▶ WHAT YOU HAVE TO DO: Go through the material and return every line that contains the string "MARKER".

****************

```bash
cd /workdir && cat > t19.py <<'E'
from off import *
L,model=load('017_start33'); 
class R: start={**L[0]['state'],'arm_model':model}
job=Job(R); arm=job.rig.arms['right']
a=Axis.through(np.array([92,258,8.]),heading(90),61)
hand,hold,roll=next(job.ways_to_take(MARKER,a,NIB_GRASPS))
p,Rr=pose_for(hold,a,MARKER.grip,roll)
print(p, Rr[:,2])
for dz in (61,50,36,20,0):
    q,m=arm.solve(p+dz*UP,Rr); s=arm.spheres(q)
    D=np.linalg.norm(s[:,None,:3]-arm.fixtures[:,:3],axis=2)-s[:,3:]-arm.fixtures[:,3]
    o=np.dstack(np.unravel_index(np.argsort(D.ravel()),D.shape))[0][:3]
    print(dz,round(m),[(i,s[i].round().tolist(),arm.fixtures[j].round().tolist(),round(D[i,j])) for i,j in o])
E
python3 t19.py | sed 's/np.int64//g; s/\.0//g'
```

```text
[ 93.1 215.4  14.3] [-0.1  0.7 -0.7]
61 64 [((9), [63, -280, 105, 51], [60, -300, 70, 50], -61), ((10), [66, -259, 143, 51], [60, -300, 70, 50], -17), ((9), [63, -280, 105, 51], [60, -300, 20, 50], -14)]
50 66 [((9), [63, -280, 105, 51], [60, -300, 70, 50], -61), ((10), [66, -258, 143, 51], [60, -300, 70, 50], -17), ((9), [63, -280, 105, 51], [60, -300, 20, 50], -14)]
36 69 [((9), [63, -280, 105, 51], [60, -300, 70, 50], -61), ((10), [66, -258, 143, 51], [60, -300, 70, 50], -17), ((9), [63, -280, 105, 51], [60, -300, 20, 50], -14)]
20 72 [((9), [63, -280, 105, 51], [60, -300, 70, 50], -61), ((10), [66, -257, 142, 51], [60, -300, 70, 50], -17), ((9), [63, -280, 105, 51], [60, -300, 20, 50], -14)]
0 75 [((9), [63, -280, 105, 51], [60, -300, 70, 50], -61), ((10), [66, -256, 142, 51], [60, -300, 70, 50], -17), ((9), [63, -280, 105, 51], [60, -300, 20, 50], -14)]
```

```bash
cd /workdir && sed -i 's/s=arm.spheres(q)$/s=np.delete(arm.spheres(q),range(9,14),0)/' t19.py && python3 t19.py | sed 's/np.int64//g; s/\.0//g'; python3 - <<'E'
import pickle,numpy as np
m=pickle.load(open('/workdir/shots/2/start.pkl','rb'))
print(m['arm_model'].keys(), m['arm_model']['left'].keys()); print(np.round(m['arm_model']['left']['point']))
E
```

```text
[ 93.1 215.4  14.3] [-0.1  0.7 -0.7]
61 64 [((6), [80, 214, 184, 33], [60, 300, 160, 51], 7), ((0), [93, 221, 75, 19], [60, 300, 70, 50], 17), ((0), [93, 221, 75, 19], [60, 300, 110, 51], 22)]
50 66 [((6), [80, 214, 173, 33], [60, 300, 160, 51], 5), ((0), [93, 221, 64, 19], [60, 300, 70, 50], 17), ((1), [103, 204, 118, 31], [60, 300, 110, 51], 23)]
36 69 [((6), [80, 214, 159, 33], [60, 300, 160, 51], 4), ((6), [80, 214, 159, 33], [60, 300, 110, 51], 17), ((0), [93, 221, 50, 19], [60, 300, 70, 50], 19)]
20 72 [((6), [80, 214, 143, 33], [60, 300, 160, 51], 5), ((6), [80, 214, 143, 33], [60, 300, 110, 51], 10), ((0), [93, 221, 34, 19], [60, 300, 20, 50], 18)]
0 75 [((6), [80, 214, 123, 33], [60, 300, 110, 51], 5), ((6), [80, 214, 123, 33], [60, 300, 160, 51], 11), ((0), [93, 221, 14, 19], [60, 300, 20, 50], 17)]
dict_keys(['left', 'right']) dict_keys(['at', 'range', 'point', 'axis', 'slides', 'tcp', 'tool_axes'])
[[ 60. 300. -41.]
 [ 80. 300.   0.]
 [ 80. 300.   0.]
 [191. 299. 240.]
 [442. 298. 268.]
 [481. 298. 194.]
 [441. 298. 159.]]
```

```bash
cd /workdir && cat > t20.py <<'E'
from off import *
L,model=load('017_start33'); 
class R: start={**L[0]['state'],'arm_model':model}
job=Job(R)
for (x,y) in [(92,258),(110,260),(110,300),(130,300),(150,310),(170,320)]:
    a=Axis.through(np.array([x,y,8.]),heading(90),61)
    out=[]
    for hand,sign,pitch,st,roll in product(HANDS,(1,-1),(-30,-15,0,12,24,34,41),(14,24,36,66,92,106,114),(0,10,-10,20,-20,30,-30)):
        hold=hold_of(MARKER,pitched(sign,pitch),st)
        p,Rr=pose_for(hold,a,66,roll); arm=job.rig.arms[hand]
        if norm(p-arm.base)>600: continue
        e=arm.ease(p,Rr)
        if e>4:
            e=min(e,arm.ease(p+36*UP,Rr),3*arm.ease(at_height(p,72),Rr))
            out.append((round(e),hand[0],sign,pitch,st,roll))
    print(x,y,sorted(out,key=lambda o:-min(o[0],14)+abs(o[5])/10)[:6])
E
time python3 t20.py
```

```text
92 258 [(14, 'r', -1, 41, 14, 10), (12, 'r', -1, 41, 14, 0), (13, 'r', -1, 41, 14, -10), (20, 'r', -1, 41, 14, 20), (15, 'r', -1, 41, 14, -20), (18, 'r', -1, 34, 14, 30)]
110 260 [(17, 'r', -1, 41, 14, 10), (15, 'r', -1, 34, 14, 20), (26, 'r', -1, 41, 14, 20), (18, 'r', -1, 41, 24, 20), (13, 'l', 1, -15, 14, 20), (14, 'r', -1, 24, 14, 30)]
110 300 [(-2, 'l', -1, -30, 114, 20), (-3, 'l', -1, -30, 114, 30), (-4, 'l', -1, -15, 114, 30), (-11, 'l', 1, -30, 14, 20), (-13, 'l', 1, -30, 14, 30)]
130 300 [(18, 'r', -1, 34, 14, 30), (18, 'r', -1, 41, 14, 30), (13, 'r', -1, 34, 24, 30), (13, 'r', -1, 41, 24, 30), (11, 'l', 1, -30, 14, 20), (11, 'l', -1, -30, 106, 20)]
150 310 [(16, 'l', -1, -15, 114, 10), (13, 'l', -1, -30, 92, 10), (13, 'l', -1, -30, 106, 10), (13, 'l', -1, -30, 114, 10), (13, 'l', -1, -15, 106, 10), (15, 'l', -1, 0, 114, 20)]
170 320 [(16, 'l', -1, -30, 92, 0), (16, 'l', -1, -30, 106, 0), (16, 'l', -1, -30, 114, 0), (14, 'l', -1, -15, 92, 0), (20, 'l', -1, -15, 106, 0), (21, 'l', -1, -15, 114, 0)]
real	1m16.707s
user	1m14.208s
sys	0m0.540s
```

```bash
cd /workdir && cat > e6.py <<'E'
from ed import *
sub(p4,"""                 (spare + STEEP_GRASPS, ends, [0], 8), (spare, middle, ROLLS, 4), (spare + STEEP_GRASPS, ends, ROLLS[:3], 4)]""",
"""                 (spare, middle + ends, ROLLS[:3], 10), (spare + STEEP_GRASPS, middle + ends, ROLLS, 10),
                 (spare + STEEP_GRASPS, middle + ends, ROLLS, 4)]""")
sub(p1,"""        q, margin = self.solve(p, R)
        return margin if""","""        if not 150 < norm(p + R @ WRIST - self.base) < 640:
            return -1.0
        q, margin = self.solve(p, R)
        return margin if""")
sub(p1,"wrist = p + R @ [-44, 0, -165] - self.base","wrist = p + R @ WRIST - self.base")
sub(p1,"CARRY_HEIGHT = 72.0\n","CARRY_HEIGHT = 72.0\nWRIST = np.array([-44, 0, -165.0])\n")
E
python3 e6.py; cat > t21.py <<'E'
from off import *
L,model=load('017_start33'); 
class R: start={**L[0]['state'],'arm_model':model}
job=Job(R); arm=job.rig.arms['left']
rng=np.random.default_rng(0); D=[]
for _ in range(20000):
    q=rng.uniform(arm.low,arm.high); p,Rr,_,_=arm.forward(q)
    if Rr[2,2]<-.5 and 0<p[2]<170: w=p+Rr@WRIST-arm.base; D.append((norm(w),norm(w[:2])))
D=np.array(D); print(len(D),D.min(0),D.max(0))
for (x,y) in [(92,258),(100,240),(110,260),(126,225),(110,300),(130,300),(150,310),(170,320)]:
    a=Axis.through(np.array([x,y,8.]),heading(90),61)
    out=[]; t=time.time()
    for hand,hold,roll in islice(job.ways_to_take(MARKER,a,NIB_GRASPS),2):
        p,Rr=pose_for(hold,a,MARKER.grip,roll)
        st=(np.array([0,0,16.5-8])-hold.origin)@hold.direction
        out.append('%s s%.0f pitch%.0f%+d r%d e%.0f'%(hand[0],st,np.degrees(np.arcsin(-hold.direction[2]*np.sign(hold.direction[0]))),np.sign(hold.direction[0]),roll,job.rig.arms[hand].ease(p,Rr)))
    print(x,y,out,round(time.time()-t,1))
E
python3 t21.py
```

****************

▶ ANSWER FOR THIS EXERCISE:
hand,hold,roll=next(job.ways_to_take(MARKER,a,NIB_GRASPS))
p,Rr=pose_for(hold,a,MARKER.grip,roll)
        hold=hold_of(MARKER,pitched(sign,pitch),st)
    for hand,hold,roll in islice(job.ways_to_take(MARKER,a,NIB_GRASPS),2):
        p,Rr=pose_for(hold,a,MARKER.grip,roll)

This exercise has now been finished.